In 1893, at the age of 36, Elbert Hubbard sold his interest in the Buffalo-based Larkin Soap Company for $75,000 to pursue a career in literature. In 1895, after a chance meeting with Arts and Crafts pioneer William Morris at Morris's Kelmscott Press, Hubbard sought to emulate him in the U.S. by producing books according to medieval tradition. Upon returning to his home in East Aurora, New York, Hubbard purchased the basic equipment to start a printing operation for the sole purpose of printing his own material.
When the first Roycroft building was erected in 1895, Hubbard instructed his men to build a church-like structure similar to one he had seen in England. Eventually including 16 buildings, the Roycroft Campus was built mostly of local stone obtained by the wagonload from local farmers.
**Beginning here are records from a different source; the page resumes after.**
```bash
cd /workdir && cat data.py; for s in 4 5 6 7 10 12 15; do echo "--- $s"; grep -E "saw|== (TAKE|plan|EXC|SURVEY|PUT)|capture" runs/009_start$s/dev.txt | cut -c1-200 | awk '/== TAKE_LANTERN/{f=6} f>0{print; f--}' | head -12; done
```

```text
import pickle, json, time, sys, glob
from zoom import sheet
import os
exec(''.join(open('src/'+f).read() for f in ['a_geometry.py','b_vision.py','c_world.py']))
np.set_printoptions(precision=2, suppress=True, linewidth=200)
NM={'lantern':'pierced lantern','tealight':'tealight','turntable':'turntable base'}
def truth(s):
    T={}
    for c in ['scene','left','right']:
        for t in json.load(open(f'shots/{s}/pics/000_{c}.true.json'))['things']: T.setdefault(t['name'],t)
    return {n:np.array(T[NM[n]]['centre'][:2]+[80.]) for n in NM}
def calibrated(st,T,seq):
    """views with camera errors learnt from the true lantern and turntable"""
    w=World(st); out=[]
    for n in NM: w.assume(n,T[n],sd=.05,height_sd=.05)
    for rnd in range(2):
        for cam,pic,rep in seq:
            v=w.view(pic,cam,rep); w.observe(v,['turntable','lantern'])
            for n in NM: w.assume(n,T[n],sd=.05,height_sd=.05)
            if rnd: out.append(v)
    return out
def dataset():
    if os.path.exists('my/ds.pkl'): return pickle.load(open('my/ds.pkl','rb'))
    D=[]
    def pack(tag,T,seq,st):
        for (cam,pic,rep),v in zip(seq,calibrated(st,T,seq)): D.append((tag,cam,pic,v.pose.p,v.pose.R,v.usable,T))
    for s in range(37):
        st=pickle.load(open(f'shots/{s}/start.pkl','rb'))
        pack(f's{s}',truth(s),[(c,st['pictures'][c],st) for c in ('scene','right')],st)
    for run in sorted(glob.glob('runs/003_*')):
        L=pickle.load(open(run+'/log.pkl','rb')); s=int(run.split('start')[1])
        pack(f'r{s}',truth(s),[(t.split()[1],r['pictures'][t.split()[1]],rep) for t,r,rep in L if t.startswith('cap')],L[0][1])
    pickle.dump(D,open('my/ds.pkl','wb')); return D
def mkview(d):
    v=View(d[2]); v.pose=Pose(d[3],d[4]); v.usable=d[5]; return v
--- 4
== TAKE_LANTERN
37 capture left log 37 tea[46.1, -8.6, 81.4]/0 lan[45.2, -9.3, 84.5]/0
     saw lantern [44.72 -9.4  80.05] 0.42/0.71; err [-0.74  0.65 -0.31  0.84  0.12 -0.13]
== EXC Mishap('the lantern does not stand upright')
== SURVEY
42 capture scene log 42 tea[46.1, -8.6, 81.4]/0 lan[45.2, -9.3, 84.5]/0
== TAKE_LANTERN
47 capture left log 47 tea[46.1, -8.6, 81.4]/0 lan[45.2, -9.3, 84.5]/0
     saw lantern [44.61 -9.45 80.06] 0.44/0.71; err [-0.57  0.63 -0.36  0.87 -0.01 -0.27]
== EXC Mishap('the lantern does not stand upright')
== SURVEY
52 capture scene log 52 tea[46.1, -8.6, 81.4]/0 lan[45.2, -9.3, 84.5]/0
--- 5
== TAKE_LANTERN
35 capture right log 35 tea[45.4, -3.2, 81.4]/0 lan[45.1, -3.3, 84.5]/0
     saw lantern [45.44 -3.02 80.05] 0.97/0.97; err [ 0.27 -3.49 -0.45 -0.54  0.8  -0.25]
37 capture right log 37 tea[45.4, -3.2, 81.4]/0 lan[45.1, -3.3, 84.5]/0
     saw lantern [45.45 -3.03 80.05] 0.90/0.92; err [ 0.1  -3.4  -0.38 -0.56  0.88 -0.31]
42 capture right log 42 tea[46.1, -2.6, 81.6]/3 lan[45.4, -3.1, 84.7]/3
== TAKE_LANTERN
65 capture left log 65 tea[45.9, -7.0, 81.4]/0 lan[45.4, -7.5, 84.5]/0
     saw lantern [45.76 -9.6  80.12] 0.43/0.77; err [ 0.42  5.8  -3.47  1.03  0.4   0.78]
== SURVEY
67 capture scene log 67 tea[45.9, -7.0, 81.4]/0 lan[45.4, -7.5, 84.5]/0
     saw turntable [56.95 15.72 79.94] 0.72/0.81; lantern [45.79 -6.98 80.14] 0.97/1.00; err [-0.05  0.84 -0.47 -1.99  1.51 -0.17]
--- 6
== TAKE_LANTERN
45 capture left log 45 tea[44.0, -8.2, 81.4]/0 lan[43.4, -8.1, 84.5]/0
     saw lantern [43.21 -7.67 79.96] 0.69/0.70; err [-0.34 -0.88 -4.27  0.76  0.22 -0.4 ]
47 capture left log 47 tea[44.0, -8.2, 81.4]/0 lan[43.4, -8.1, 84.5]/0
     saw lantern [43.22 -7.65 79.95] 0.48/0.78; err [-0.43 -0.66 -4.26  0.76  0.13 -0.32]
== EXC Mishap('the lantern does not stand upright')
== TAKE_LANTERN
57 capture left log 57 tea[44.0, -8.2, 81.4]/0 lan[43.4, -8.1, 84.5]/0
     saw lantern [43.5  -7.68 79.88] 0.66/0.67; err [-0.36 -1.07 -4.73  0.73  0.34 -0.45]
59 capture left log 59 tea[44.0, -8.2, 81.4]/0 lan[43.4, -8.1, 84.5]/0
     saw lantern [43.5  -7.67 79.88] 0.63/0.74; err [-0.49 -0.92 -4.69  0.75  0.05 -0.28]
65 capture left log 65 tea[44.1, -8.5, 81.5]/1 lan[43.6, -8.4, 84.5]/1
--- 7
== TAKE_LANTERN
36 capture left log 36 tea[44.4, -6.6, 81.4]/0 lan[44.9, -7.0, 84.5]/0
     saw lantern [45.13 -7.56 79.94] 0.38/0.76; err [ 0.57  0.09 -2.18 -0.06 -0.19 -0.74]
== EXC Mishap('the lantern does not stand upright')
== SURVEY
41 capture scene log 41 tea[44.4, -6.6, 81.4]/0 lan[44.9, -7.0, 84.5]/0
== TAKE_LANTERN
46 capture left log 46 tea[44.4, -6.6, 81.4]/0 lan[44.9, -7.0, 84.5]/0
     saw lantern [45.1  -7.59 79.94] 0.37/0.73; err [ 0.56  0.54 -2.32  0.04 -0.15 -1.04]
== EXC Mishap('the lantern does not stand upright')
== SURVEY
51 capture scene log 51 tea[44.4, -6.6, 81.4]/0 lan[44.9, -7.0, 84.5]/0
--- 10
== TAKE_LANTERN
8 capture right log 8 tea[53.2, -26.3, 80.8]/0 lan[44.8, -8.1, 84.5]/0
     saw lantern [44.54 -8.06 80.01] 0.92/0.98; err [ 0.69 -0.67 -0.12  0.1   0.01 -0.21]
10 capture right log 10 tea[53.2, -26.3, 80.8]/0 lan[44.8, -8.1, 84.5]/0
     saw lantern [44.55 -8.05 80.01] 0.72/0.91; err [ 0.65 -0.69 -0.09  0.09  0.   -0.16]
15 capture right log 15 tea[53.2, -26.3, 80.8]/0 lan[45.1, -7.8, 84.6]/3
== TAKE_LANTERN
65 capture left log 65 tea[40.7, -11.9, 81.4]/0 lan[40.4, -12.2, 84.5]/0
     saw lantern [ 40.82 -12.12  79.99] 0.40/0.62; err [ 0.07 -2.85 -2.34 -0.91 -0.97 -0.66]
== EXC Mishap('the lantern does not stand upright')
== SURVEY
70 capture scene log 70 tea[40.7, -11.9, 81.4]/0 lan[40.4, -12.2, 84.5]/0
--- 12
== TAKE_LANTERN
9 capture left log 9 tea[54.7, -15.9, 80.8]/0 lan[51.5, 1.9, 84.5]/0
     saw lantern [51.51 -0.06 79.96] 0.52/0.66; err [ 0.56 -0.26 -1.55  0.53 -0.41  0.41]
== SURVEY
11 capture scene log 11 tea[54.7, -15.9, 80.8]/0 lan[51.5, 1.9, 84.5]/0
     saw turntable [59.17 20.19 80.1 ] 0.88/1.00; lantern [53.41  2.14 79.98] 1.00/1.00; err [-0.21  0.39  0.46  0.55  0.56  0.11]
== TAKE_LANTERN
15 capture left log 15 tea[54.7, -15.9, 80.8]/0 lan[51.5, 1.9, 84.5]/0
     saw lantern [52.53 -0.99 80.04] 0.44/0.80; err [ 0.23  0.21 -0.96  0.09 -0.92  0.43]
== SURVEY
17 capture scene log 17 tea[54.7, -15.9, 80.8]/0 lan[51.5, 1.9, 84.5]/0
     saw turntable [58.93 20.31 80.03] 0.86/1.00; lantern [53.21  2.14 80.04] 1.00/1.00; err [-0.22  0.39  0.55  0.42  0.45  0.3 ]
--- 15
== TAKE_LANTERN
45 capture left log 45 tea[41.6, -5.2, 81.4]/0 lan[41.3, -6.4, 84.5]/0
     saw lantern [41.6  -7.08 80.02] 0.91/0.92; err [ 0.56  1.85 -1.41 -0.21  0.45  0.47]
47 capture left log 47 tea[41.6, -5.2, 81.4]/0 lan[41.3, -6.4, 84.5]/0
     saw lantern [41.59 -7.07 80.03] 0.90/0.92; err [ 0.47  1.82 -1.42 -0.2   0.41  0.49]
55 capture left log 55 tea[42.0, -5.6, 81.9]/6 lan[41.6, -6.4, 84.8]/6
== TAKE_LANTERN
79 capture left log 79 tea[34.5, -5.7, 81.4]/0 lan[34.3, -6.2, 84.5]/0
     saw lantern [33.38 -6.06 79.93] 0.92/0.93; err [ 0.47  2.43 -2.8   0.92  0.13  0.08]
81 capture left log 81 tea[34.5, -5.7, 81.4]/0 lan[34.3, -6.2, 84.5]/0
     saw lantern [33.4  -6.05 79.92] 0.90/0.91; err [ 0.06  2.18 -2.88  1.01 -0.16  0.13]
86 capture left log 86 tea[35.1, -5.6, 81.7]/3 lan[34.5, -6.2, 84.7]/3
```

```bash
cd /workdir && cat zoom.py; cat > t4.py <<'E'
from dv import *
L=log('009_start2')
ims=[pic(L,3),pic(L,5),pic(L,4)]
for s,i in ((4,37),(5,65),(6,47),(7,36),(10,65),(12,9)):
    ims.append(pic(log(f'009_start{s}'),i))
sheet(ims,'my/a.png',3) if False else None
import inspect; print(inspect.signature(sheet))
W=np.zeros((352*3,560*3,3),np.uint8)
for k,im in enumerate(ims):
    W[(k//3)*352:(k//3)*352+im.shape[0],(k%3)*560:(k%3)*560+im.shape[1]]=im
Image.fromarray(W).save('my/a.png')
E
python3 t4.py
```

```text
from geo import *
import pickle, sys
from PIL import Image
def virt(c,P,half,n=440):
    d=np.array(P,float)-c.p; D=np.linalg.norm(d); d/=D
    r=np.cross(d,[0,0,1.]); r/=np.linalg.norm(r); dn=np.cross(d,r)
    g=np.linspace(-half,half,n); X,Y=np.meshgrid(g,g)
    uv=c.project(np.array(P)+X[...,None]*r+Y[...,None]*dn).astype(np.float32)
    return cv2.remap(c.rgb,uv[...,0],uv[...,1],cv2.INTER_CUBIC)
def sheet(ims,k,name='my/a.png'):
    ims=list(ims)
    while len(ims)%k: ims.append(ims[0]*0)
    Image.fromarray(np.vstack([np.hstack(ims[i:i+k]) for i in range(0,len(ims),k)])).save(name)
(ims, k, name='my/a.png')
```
In much the same way that the Kelmscott Press was founded, furniture and metal works were first produced out of necessity for a growing campus and later retailed to consumers. The Print Shop (1895-1938) produced a wide range of publications under the authorship of Hubbard and others, including Hubbard's monthly magazines: Little Journeys, The Philistine, and The Fra. Custom volumes received the handiwork of leather modelers and hand-illuminators. Roycroft furniture (1901-1938) was designed in the Mission Style which emphasized geometry and lack of adornment. The Blacksmith Shop (1899-1901) produced elaborate wrought iron andirons, lamps, and hardware for furniture. It would succumb to a new material of choice - copper - due to its low cost and ease of malleability. The Copper Shop (1906- 1938) produced a wide range of objects that were, during its infancy, created by hand. Eventually, machines were added to boost production and reduce costs.
In May of 1915, Hubbard and his wife Alice were among those lost on the Lusitania. Ironically, in 1912 he had written a satirical account of the Titanic in which he stated: "One thing sure, there are just two respectable ways to die. One is of old age, and the other is by accident.”